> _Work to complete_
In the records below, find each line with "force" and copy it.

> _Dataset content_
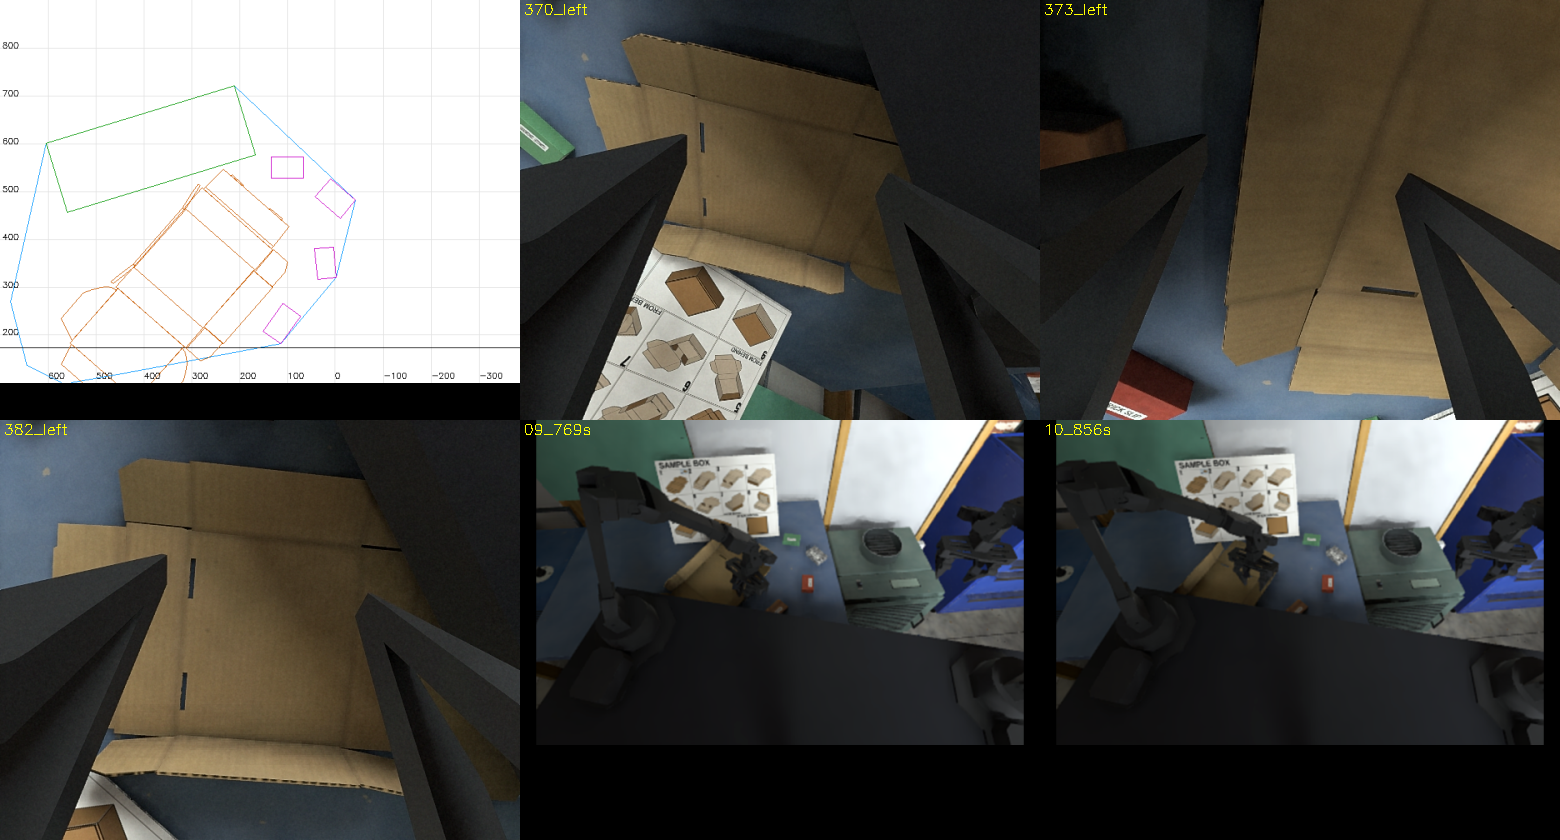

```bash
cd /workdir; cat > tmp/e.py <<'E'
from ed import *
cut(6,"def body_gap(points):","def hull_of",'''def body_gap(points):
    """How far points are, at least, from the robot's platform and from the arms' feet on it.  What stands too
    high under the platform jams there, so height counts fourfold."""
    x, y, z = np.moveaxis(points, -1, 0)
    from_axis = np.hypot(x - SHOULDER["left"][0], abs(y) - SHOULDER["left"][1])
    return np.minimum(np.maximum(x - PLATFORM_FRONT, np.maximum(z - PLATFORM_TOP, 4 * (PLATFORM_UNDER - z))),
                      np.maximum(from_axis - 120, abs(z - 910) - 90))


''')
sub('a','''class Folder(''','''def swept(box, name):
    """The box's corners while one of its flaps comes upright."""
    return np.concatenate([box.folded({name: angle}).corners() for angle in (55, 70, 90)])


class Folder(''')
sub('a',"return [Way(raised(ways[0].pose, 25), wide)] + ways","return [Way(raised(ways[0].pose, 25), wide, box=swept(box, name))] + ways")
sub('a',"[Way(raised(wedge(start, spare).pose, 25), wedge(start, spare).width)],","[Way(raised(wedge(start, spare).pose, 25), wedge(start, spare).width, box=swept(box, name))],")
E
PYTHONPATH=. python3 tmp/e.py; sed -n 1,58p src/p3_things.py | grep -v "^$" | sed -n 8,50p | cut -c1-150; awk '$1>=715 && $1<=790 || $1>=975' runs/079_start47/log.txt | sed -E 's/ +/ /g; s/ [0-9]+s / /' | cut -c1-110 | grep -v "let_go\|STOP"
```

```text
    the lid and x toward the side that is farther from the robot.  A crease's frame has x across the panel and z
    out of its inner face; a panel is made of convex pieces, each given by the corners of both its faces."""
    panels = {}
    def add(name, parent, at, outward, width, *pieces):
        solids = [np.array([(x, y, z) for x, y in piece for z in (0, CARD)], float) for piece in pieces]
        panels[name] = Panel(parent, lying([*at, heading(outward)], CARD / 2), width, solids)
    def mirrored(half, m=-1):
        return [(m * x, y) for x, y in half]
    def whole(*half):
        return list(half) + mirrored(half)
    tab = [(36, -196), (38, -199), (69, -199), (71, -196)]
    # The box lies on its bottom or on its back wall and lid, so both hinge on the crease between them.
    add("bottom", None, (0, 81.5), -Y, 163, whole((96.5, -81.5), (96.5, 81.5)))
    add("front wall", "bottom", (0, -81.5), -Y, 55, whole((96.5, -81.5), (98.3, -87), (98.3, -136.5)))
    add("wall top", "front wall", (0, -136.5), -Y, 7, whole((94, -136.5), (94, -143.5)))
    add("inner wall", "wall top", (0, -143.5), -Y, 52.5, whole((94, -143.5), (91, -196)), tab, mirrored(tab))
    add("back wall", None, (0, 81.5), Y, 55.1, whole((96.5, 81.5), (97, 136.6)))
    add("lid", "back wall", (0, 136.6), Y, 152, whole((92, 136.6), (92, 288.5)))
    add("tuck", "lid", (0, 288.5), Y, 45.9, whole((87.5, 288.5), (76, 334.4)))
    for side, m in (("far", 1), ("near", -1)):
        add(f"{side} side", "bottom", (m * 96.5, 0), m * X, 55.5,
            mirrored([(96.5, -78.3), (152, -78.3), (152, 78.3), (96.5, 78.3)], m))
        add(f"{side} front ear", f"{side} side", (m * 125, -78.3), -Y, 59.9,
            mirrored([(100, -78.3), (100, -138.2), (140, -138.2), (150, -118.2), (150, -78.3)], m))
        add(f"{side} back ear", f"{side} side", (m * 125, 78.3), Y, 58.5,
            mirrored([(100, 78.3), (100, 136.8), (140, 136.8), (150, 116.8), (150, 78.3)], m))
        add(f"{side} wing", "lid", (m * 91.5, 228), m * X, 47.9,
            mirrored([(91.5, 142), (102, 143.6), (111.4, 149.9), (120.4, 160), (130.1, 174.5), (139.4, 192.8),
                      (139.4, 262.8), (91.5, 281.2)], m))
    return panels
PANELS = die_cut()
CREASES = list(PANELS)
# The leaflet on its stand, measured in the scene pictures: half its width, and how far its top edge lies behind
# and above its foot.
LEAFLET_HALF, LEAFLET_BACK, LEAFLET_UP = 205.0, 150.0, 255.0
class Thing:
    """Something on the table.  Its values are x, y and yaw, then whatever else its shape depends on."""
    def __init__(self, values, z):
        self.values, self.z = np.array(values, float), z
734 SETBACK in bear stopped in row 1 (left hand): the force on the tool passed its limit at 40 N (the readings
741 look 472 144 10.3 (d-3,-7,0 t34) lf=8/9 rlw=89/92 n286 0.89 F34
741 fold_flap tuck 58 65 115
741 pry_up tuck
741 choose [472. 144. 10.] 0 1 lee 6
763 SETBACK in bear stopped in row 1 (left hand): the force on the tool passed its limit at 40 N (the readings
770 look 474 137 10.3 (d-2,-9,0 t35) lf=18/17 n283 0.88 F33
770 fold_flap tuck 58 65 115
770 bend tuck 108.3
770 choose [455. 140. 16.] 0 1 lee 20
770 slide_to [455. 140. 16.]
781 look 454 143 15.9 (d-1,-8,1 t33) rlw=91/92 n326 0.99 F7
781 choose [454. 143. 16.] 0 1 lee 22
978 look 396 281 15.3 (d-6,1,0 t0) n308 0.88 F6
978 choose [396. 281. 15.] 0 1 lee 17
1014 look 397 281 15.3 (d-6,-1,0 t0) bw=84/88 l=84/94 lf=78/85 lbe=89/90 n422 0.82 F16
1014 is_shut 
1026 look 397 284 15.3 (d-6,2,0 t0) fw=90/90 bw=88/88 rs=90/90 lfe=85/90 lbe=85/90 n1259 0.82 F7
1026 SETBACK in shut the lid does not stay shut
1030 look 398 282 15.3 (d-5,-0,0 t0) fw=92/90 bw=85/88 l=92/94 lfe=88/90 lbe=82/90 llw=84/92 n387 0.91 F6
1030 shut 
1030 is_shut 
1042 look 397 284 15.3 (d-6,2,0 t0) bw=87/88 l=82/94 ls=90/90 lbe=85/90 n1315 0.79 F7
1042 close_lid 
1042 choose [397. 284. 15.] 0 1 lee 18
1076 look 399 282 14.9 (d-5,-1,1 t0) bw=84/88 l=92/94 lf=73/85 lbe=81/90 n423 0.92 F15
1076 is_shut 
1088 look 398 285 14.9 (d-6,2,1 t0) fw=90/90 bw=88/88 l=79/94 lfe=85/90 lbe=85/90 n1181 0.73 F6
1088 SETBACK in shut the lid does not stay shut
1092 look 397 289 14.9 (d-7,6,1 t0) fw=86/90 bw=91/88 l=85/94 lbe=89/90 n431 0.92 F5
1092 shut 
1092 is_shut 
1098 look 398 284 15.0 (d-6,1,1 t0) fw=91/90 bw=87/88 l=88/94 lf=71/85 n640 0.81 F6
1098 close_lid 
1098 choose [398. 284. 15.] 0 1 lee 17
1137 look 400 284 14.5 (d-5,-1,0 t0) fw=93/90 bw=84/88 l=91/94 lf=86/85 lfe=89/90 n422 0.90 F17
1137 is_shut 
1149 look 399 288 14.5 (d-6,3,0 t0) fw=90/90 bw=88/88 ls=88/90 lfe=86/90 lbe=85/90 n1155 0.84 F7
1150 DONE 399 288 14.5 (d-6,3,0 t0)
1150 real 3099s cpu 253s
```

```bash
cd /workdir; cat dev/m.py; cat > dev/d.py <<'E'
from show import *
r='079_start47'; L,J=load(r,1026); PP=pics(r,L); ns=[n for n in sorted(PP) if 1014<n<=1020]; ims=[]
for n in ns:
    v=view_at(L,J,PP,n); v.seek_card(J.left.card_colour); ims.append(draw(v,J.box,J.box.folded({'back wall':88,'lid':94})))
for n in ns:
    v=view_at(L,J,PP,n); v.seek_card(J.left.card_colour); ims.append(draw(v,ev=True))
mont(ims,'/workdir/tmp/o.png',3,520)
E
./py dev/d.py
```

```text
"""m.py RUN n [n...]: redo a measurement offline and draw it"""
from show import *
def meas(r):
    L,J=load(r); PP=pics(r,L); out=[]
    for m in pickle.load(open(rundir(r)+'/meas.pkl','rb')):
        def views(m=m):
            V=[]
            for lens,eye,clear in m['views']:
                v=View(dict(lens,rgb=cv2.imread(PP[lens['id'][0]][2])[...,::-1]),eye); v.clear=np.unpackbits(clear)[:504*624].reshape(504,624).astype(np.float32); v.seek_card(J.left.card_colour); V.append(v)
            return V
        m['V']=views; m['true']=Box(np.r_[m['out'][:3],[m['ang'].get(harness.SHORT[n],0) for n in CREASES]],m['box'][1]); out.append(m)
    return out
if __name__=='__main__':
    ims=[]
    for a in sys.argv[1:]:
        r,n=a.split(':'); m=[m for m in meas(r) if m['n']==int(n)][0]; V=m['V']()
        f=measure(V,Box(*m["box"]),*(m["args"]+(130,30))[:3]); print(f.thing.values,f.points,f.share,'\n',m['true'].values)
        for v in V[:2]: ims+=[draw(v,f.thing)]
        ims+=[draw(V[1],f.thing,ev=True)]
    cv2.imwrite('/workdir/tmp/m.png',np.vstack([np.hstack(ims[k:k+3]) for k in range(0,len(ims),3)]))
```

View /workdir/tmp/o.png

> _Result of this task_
734 SETBACK in bear stopped in row 1 (left hand): the force on the tool passed its limit at 40 N (the readings
763 SETBACK in bear stopped in row 1 (left hand): the force on the tool passed its limit at 40 N (the readings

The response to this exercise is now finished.